Sunday, May 1, 2011

A Repositioning Case Study

This article was adapted from a series of posts made in our online discussion group by Matt Haley—PWH

I joined a company selling internet, and CD-ROM e-commerce solutions that used a common engine and had a service component to take paper and some electronic product data and create a customized solution that acted like a sales person it would lead a customer to the right solution without the customer having to know squat about the internal naming conventions of product lines and the like.

What was clear was that the technology was excellent: no large downloads! The problems included selling to the building product markets at $12K to $18K. It was profitable, but not as profitable as possible.

After looking at what we were doing, I did the standard review of needs and technology fit and we targeted raising the price to the current market while evaluating new markets.

To raise the price, we stopped calling on the web or sales support people charged with getting a “web catalog” going. We started talking to the VP of Sales first, then the President about using the Web as a channel, and how the Web needs to support your other channels issues.

In companies with an indirect channel primarily, we talked to whoever owned the channel and the president.

The VP of Sales, the partner manager, and the presidents all care about top line revenue. Mid-level marketers, anyone in Information Services, Marcom people, Web designers and the like care about cost containment. If you save $100K, the price has to be less than $100K.

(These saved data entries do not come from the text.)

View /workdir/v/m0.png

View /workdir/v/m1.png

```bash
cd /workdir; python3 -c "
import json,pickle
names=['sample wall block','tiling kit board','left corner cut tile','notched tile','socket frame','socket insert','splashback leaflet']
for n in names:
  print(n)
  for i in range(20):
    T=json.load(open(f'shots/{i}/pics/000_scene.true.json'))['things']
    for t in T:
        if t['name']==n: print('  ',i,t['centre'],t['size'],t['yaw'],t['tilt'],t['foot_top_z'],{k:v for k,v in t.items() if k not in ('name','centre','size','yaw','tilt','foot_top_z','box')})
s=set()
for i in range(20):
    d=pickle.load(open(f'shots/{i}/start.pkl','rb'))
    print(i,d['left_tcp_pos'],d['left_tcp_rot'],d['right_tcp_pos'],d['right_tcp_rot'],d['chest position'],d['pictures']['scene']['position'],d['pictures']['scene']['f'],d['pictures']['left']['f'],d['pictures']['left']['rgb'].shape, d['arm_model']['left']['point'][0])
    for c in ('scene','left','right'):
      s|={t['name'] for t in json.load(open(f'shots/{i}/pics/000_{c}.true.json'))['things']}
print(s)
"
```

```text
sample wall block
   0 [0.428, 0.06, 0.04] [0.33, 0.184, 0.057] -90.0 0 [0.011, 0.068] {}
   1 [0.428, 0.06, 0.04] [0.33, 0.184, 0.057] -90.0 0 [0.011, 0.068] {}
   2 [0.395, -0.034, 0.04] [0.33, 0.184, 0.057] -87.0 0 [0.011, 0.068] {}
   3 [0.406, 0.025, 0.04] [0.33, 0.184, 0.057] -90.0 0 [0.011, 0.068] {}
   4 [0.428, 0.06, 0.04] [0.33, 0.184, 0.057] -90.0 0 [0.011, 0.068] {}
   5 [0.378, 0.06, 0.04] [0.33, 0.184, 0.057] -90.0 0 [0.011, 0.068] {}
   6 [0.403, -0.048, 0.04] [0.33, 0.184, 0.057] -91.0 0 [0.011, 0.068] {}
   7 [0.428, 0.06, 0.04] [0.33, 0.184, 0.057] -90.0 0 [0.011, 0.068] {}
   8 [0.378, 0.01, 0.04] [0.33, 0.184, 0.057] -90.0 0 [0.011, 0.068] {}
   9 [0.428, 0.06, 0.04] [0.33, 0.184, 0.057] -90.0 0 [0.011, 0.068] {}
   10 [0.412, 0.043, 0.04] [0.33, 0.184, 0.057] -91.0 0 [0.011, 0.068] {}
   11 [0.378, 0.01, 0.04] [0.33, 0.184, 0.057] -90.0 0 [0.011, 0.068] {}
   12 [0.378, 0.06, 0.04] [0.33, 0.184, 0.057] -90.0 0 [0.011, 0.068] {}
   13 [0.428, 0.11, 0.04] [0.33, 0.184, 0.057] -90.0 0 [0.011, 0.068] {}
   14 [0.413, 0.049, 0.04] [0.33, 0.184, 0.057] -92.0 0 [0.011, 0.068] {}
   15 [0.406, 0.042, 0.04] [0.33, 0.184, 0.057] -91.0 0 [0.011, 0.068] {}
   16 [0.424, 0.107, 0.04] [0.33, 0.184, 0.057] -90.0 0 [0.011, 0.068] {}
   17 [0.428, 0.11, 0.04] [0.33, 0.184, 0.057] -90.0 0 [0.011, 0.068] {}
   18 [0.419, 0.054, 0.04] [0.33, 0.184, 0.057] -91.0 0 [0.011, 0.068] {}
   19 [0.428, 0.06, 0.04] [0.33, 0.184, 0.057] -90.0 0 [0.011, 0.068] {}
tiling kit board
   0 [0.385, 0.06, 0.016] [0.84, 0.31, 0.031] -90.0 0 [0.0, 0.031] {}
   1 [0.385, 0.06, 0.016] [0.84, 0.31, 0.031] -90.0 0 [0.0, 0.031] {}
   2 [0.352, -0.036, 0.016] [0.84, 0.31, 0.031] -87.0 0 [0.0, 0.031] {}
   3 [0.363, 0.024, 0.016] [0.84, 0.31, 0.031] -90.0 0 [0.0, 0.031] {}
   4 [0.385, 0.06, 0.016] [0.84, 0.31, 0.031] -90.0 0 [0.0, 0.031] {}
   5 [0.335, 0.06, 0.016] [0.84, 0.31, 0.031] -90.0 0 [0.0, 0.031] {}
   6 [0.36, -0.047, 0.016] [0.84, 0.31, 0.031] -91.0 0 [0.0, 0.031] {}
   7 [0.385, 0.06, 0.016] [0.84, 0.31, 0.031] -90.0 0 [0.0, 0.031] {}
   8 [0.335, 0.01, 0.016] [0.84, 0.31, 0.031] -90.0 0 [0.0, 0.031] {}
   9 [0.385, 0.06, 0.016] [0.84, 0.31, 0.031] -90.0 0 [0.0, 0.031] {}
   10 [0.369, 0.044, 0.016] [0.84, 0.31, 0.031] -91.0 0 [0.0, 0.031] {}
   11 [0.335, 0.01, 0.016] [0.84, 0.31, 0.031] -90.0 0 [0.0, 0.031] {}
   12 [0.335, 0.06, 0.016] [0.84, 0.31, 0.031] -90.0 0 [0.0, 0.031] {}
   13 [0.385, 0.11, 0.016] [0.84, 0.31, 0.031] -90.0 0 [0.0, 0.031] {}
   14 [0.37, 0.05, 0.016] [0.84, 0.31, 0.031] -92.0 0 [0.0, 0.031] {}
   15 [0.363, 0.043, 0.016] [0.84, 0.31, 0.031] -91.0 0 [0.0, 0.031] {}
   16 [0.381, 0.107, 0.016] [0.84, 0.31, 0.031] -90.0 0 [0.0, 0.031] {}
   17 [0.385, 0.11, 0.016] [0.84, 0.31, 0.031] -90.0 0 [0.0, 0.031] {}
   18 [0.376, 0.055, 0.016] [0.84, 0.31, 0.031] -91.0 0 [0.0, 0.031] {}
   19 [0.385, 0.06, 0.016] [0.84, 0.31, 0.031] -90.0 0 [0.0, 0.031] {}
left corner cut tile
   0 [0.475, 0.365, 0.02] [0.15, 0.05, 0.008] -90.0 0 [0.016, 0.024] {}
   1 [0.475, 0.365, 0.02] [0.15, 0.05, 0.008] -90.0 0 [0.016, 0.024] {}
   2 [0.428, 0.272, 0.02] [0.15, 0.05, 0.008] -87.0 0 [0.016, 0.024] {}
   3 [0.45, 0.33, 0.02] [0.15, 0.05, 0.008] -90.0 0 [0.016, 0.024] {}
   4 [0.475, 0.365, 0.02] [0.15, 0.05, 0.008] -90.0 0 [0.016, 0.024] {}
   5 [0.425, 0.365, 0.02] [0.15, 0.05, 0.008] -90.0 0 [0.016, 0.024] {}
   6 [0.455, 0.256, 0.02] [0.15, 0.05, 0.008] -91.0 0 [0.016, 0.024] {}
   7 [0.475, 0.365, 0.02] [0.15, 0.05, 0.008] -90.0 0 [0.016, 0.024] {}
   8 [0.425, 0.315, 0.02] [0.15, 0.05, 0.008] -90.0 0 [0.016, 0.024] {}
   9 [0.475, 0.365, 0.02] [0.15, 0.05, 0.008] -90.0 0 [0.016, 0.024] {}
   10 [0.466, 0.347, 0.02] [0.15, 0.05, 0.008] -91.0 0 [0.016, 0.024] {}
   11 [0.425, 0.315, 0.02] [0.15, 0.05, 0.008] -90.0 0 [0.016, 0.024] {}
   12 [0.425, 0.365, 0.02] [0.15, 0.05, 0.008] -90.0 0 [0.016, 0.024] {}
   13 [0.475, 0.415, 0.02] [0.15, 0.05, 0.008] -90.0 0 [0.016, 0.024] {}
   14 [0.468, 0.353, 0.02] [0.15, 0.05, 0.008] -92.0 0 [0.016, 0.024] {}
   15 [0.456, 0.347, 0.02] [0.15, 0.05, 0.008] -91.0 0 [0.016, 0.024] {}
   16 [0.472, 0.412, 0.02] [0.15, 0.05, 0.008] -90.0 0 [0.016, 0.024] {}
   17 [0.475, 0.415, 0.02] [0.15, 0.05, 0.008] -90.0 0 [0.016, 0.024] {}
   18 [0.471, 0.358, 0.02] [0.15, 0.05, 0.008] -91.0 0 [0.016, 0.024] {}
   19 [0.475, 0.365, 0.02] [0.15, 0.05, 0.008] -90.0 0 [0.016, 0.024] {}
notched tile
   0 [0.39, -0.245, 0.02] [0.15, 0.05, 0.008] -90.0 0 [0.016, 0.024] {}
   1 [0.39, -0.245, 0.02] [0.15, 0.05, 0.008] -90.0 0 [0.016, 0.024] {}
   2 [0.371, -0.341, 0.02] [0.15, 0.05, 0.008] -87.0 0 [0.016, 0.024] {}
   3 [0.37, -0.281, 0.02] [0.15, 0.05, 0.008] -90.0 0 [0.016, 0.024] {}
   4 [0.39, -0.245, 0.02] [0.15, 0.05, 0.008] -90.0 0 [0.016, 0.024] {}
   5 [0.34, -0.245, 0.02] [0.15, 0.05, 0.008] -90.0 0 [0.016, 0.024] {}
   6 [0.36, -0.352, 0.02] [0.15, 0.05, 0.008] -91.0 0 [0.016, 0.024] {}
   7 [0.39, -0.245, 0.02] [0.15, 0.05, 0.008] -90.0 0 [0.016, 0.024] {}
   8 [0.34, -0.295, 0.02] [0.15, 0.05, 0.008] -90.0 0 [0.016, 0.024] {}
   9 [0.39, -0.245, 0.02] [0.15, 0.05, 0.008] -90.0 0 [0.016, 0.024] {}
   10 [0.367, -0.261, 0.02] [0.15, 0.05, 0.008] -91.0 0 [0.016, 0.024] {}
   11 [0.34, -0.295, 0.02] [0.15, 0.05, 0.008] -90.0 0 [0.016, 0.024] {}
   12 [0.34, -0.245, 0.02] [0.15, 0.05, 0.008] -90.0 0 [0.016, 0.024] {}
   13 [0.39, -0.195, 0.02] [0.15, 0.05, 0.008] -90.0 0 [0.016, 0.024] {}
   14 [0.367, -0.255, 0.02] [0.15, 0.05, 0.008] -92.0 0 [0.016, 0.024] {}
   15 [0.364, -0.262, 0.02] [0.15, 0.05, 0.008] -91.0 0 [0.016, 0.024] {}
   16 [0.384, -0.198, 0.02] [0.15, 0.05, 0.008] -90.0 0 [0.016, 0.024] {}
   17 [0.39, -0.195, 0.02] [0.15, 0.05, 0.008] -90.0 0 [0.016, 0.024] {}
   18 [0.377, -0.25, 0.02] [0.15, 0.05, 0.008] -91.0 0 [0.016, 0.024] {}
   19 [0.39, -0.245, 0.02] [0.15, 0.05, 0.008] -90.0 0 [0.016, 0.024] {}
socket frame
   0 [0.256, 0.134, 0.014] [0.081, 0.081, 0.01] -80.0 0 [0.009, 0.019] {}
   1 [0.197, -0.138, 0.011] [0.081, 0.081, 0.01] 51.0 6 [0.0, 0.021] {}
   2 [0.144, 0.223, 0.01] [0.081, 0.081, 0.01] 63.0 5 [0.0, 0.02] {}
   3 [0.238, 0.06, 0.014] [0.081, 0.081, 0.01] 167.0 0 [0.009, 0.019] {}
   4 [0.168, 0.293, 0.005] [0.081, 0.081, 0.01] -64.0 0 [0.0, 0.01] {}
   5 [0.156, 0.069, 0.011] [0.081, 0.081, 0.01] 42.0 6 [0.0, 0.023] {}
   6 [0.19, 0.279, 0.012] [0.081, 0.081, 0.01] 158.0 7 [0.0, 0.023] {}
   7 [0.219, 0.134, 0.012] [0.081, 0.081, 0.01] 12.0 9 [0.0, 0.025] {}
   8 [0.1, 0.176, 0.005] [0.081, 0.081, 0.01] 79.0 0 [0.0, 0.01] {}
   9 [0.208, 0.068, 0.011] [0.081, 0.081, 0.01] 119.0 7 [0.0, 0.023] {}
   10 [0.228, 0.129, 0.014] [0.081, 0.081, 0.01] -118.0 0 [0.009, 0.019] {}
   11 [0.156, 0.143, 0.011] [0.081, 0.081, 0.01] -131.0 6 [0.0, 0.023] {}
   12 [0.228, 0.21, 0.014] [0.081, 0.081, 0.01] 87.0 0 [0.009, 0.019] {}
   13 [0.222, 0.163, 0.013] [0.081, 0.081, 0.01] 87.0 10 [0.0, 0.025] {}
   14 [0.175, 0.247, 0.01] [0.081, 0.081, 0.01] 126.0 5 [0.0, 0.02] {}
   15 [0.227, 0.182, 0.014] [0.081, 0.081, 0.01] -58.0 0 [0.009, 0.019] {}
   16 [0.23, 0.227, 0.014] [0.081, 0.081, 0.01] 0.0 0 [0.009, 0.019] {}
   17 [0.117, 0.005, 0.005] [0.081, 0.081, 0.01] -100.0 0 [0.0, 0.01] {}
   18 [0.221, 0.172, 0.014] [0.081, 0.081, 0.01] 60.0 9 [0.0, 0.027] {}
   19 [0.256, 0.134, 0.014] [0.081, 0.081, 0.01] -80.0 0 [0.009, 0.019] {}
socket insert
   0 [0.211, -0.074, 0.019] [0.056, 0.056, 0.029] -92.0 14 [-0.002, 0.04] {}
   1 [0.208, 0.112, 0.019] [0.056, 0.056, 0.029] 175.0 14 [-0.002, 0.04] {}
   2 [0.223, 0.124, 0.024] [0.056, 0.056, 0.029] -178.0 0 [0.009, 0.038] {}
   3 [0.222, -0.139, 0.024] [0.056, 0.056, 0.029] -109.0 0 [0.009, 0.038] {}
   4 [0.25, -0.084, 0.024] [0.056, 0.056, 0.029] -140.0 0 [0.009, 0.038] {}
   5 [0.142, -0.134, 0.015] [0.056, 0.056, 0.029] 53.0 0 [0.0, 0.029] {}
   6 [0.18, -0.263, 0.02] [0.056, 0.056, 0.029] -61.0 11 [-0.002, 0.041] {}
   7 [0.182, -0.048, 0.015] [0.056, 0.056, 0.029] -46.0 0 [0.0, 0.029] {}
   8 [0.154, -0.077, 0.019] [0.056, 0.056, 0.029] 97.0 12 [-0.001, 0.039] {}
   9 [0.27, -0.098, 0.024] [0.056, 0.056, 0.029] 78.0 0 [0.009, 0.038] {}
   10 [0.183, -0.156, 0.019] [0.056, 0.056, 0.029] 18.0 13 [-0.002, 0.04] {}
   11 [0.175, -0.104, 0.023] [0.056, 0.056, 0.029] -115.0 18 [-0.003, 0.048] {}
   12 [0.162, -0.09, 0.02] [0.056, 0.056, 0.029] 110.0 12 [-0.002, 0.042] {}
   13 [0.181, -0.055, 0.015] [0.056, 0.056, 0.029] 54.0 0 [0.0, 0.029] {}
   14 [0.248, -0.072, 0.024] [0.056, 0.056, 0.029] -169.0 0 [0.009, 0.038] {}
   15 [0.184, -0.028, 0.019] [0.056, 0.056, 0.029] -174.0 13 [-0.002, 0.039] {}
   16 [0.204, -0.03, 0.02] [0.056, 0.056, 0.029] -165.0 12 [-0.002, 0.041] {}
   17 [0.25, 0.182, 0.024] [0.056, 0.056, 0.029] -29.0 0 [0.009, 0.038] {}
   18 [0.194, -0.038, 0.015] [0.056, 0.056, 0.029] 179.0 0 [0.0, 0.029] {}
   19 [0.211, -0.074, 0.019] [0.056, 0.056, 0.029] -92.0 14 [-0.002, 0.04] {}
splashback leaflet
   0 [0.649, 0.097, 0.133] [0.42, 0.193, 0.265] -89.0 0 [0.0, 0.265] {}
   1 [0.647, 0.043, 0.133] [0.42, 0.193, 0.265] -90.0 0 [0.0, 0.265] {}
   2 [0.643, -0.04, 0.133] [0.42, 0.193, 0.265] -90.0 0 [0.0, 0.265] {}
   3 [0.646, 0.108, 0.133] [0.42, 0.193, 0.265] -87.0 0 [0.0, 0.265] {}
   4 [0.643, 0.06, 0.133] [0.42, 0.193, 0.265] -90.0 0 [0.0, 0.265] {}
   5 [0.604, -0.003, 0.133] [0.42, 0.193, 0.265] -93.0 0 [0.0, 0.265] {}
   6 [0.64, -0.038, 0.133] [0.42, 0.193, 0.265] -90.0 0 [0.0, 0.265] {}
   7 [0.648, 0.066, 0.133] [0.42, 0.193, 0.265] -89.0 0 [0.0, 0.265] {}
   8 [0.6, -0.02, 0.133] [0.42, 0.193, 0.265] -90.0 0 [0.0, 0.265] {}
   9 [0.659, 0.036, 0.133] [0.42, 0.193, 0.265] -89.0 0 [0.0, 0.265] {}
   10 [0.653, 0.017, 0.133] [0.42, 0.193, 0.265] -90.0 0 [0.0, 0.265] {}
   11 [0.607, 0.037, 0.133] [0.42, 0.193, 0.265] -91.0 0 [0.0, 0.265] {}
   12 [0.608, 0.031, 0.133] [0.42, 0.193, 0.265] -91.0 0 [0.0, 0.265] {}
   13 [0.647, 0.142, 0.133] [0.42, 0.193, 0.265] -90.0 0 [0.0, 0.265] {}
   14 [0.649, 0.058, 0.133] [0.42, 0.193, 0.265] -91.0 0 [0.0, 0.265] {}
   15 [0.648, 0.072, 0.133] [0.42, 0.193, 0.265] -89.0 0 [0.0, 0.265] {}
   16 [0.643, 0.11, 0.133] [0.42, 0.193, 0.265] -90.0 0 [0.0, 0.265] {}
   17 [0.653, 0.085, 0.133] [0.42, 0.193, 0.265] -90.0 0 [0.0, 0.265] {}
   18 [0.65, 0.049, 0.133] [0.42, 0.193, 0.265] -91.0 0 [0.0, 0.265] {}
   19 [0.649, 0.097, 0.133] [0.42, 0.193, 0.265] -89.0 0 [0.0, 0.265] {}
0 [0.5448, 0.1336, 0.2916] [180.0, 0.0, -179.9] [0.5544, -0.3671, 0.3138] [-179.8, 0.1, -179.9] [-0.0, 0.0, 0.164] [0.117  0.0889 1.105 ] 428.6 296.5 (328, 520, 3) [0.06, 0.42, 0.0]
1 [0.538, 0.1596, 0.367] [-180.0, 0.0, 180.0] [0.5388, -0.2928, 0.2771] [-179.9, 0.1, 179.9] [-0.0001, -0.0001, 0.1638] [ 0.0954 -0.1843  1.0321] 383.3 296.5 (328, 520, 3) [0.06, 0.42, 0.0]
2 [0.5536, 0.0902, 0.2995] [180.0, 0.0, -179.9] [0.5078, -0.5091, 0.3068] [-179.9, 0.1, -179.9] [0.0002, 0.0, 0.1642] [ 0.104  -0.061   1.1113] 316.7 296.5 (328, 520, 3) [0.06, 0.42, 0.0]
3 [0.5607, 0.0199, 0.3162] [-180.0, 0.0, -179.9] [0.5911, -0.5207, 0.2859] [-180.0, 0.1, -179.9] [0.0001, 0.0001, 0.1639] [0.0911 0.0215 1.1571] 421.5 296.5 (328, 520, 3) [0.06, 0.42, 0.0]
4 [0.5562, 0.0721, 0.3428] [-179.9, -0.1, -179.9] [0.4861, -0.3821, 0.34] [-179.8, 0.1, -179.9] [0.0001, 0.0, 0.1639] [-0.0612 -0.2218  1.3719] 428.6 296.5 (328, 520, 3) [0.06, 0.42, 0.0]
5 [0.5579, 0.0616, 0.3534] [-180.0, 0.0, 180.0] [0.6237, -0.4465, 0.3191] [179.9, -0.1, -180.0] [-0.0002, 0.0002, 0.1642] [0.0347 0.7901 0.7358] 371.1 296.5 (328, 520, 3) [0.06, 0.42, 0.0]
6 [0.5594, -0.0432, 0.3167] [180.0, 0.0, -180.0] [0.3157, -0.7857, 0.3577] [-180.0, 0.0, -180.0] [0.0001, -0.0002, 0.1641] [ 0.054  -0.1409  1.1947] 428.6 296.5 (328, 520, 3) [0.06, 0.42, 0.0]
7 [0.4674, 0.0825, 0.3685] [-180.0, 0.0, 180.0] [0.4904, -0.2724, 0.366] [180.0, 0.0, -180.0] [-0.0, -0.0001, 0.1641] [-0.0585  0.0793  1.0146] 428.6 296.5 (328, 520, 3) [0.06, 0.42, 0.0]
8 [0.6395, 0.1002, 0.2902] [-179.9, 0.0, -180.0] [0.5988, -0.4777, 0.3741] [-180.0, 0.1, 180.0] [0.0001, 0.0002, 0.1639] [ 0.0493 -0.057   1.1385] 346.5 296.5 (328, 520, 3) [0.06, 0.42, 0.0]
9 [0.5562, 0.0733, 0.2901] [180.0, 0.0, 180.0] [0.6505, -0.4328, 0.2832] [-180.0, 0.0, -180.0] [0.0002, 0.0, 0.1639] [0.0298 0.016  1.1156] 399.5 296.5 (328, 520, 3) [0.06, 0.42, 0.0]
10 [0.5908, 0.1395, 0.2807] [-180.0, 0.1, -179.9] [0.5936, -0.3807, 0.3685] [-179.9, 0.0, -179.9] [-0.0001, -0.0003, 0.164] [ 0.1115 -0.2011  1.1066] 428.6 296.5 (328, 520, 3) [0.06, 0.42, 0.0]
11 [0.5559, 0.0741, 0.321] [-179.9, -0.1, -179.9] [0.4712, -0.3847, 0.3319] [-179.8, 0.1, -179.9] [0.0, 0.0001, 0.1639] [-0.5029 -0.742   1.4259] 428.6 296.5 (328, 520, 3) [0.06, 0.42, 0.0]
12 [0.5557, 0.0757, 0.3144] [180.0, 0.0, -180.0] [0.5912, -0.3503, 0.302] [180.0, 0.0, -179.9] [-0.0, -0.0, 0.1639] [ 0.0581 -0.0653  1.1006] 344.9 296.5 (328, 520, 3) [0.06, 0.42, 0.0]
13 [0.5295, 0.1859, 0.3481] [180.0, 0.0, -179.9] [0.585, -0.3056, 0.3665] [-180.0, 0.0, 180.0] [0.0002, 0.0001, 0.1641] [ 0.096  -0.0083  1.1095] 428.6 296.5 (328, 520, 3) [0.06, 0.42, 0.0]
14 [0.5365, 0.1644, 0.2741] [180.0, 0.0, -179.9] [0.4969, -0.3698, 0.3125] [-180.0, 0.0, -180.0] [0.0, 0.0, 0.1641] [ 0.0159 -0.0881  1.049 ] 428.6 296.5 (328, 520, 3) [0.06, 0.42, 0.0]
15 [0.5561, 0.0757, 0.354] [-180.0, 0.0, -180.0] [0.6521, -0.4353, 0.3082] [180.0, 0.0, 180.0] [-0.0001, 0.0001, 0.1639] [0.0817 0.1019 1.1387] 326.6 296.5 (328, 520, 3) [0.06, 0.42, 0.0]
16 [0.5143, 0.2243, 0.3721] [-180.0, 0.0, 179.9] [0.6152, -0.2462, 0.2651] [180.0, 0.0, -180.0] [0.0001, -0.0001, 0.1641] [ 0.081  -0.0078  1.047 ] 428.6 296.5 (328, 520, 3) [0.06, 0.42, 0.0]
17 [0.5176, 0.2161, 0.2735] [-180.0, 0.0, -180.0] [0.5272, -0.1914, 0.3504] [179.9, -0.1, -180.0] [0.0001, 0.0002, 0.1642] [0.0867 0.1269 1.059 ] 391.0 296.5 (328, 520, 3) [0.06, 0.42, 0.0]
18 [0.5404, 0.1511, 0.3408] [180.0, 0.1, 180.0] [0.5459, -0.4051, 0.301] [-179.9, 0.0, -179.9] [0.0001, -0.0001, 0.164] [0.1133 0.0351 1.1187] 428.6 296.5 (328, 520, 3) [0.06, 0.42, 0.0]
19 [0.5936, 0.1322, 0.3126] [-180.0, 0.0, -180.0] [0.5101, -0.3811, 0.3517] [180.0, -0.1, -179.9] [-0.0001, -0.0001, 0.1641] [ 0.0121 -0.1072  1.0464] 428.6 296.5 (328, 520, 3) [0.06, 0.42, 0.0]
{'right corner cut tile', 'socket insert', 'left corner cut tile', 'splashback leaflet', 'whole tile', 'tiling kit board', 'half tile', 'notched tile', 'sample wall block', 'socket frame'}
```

If you increase top line revenue and bottom line profit, then the price can be anything less than the risk rated increase in profit.

After doing this research, we found a price point of approximately $90K to $120K for the same product we had been selling at $12K to $18K. And our customers were happier. And the sales cycle dropped dramatically!

After doing a lot of competitive analysis and some secondary research, I changed the product description to be a software license at 50% of the price and Consulting for 50%. This served to help people understand why we had a standard maintenance contract and increased the acceptance of the 20% maintenance on both the service (consulting) and the license.

We then changed to Computer and Instrumentation as the target markets, and raised the price to $175K per channel used plus the Consulting Service at $70K per product line.

We sell this model to the business owners, the VP’s of Sales, the VP of sales operations and the president or as close as we can. Each channel can be bought separately, and therefore the total is less than most companies that are large need to take to the Board of Directors. VPs and Presidents make decisions quickly, so the sales cycle is shrinking.

By packaging what was a service into products that match the needs of the person best able to increase their income, we bypass the techno-squirrels until they are boxed in.

By doing fixed-price whole solution pricing, we remove the biggest risk factor to the IS manager. When IS (not if but when) the IS department and we get down to a couple of acceptance test quibbles, we let the funding party make the decision, and we give alternatives based on time, not cost. An extra $10K won’t sway the decision as effectively as two months on the schedule will.

We know the current price point is too high for many potential prospects. So we are packaging the tools we use in house and a set of standard templates and will be offering a lower cost solution that has less Consulting Service, removes some product features we find only large international companies care about and will be available at a much lower price.

The person who will increase their earnings or decrease their risk is always a good place to start. They have almost always delegated the problem to someone who does NOT see the business problem driving the request.

In our case they think they were charged with getting a configurator online, not increasing top line revenue.

Matthew Haley is VP of fast-growing software technology company.